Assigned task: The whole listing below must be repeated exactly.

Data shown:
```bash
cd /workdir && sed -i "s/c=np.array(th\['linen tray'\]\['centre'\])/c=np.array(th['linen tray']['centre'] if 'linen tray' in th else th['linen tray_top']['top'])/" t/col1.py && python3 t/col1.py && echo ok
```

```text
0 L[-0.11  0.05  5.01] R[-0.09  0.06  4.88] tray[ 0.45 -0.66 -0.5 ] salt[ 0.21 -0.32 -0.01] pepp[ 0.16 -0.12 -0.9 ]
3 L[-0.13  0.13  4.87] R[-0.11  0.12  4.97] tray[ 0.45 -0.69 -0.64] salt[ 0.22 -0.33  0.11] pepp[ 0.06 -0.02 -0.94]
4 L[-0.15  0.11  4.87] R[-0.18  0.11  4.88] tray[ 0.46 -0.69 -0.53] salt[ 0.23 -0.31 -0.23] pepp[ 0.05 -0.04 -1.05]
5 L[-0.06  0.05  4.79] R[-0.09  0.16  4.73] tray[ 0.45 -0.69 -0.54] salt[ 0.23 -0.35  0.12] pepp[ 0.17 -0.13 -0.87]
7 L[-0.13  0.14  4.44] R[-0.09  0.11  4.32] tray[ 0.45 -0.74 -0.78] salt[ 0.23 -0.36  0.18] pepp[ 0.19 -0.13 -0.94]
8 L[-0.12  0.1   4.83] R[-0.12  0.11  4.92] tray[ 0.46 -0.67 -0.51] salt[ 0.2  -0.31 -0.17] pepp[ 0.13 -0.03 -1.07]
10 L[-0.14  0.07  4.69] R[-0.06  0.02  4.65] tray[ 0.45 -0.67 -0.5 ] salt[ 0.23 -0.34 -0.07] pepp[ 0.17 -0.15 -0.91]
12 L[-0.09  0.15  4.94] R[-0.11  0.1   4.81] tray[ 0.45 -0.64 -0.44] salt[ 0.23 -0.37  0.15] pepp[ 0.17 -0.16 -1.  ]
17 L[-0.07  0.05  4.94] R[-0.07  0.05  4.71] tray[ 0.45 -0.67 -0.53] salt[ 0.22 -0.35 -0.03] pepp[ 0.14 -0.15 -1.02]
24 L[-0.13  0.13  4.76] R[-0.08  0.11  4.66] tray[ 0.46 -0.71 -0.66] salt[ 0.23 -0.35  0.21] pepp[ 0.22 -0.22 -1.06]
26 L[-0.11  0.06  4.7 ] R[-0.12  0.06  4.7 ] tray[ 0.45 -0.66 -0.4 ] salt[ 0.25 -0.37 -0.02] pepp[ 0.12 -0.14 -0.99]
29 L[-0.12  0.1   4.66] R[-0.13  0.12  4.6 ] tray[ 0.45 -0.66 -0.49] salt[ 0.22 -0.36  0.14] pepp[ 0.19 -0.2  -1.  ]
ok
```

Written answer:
```bash
cd /workdir && sed -i "s/c=np.array(th\['linen tray'\]\['centre'\])/c=np.array(th['linen tray']['centre'] if 'linen tray' in th else th['linen tray_top']['top'])/" t/col1.py && python3 t/col1.py && echo ok
```

```text
0 L[-0.11  0.05  5.01] R[-0.09  0.06  4.88] tray[ 0.45 -0.66 -0.5 ] salt[ 0.21 -0.32 -0.01] pepp[ 0.16 -0.12 -0.9 ]
3 L[-0.13  0.13  4.87] R[-0.11  0.12  4.97] tray[ 0.45 -0.69 -0.64] salt[ 0.22 -0.33  0.11] pepp[ 0.06 -0.02 -0.94]
4 L[-0.15  0.11  4.87] R[-0.18  0.11  4.88] tray[ 0.46 -0.69 -0.53] salt[ 0.23 -0.31 -0.23] pepp[ 0.05 -0.04 -1.05]
5 L[-0.06  0.05  4.79] R[-0.09  0.16  4.73] tray[ 0.45 -0.69 -0.54] salt[ 0.23 -0.35  0.12] pepp[ 0.17 -0.13 -0.87]
7 L[-0.13  0.14  4.44] R[-0.09  0.11  4.32] tray[ 0.45 -0.74 -0.78] salt[ 0.23 -0.36  0.18] pepp[ 0.19 -0.13 -0.94]
8 L[-0.12  0.1   4.83] R[-0.12  0.11  4.92] tray[ 0.46 -0.67 -0.51] salt[ 0.2  -0.31 -0.17] pepp[ 0.13 -0.03 -1.07]
10 L[-0.14  0.07  4.69] R[-0.06  0.02  4.65] tray[ 0.45 -0.67 -0.5 ] salt[ 0.23 -0.34 -0.07] pepp[ 0.17 -0.15 -0.91]
12 L[-0.09  0.15  4.94] R[-0.11  0.1   4.81] tray[ 0.45 -0.64 -0.44] salt[ 0.23 -0.37  0.15] pepp[ 0.17 -0.16 -1.  ]
17 L[-0.07  0.05  4.94] R[-0.07  0.05  4.71] tray[ 0.45 -0.67 -0.53] salt[ 0.22 -0.35 -0.03] pepp[ 0.14 -0.15 -1.02]
24 L[-0.13  0.13  4.76] R[-0.08  0.11  4.66] tray[ 0.46 -0.71 -0.66] salt[ 0.23 -0.35  0.21] pepp[ 0.22 -0.22 -1.06]
26 L[-0.11  0.06  4.7 ] R[-0.12  0.06  4.7 ] tray[ 0.45 -0.66 -0.4 ] salt[ 0.25 -0.37 -0.02] pepp[ 0.12 -0.14 -0.99]
29 L[-0.12  0.1   4.66] R[-0.13  0.12  4.6 ] tray[ 0.45 -0.66 -0.49] salt[ 0.22 -0.36  0.14] pepp[ 0.19 -0.2  -1.  ]
ok
```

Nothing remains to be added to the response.